«Он вообще, в своей жизни хоть раз улыбался?».
Я ждал вопросов о самочувствии, доброго слова, ну или что он
хотя бы потреплет меня по плечу… Этак приободрит по-отечески… Но он
лишь ожёг пронзительным взглядом и повернулся к Пётр Петровичу.
— Как скоро вы его поставите на ноги? — произнёс отец, печатая
слова, как прежде печатал шаг.
«Вот и я о чём. У него сынуля чуть не окочурился, а он «когда
поставите на ноги». Спросил бы ещё: «когда сможет служить»».
— Ну, не знаю… ваша ситуация уникальная в своём роде, — замялся
Пётр Петрович. — Видите ли, Александр Георгиевич, процесс инициации
— материя сложная. Мишенька не просто лишился магии, у него
серьёзно повреждены каналы. Мальчик просто чудом остался в живых. И
я до сих пор не уверен…
— Говорите короче, доктор! — оборвал его отец, налегая на
раскатистую «Р». — Мы с вами не на научном симпозиуме.
Тот покраснел от обиды, промокнул лысину клетчатым носовым
платком и, подумав, ответил:
— Полагаю, для полной реабилитации понадобится полгода, как
минимум. Если не год. Но это при условии тщательного ухода и
систематических тренировок. Конечно же, гарантий я вам не дам,
но…
— У вас три недели, — отрезал отец и, снова посмотрев на меня,
чуть слышно добавил: — лучше бы ты умер тогда...
С этим он по-военному чётко развернулся и вышел из комнаты.
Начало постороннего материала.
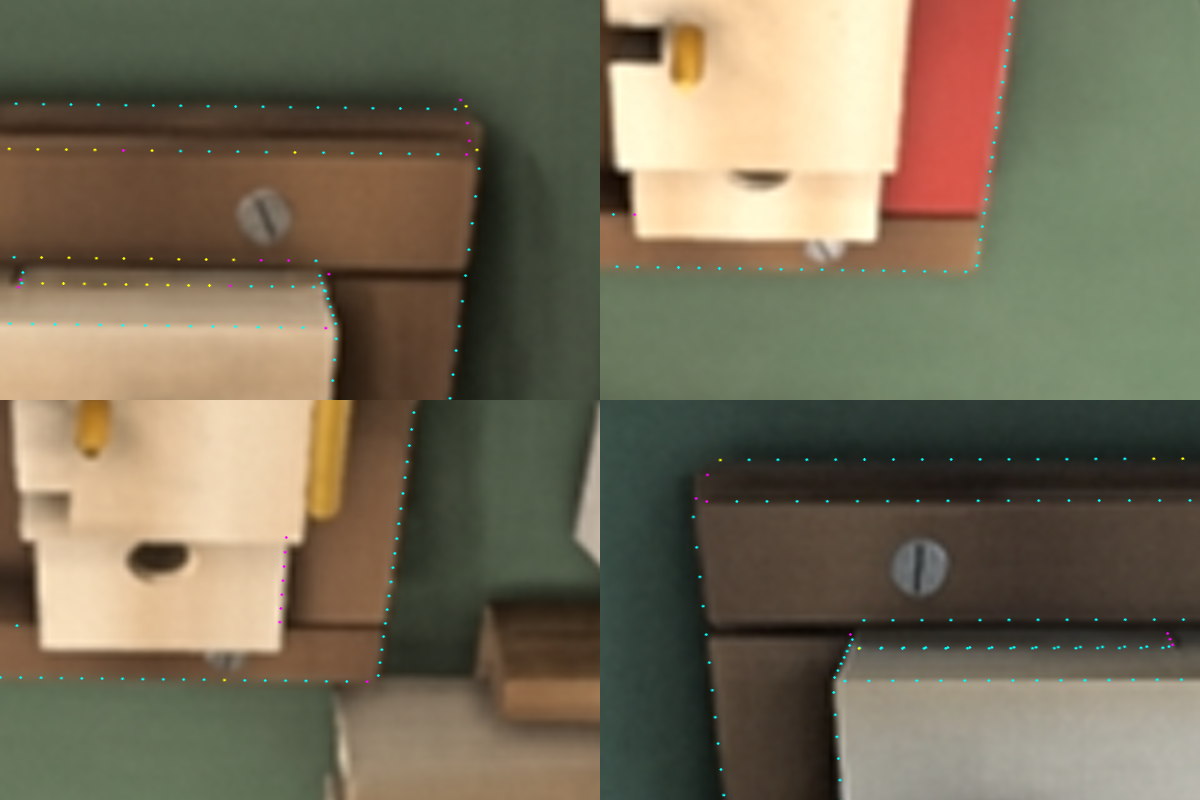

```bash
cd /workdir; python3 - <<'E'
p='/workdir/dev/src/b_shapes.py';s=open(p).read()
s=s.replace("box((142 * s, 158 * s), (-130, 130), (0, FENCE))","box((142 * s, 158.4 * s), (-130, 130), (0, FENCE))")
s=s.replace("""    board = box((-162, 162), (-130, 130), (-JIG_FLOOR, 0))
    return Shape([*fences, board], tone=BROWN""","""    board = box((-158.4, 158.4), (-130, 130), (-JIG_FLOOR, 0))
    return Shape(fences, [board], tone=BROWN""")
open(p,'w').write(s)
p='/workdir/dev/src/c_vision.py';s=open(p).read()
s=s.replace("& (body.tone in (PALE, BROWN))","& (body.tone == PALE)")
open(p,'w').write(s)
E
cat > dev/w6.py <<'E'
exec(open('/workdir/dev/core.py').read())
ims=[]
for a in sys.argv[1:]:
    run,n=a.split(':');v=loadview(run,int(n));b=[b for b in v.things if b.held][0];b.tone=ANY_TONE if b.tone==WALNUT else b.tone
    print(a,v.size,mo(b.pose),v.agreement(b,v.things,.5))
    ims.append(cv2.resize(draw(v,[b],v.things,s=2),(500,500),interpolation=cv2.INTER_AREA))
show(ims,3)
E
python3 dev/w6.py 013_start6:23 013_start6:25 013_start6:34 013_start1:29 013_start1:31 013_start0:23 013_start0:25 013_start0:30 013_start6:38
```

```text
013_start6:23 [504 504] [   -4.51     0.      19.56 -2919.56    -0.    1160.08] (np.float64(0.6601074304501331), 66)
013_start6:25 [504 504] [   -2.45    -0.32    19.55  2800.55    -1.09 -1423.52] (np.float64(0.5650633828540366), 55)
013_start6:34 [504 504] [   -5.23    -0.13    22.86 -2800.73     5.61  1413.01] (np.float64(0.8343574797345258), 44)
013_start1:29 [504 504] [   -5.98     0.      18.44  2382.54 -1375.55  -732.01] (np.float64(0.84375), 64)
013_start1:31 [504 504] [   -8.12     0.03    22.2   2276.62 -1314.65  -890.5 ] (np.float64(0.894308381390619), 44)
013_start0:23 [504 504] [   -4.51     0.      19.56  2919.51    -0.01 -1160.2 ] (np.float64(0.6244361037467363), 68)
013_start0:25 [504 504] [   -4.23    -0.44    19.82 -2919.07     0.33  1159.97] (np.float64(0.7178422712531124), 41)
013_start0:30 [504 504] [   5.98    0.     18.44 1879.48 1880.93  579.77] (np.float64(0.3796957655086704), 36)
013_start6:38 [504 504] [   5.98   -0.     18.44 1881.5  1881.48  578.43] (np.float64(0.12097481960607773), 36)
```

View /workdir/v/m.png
Мать
подхватилась, выбежала за ним. Сквозь тяжёлую поступь и частый
перестук каблучков донёсся их разговор.
— Сашенька, ну зачем ты так при ребёнке…
— Он уже не ребёнок, — отрезал отец.
— Ну зачем ты так. Я совсем не это имела в виду. Просто я
переживаю за нашего мальчика. Он такой слабый, такой
утончённый…
— Утончённый. — фыркнул отец. — Это всё твоё воспитание. Зря я
тебя тогда послушал. Отдал бы его в корпус, там из него быстро бы
выбили всю утончённость.
— Ну чего уж теперь, — со вздохом ответила матушка.
— Чего уж теперь?! — громыхнул отец, скрежетнул зубами, беря
себя в руки, и продолжил уже спокойнее: — Ну да, чего уж теперь. Ты
просто не представляешь величину неприятностей для Рода, для меня…
и для сына.
— Сашенька, ну ты же вхож в ближний круг. Поговори с Его
Императорским Величеством…
— Не стоит злоупотреблять благоволением государя, Лиза. Он и так
проявил величайшую милость. И потом, — голос отца посуровел, хотя,
казалось, больше и некуда, — Мой пост при дворе, это не привилегия,
но почётный долг и величайшая ответственность.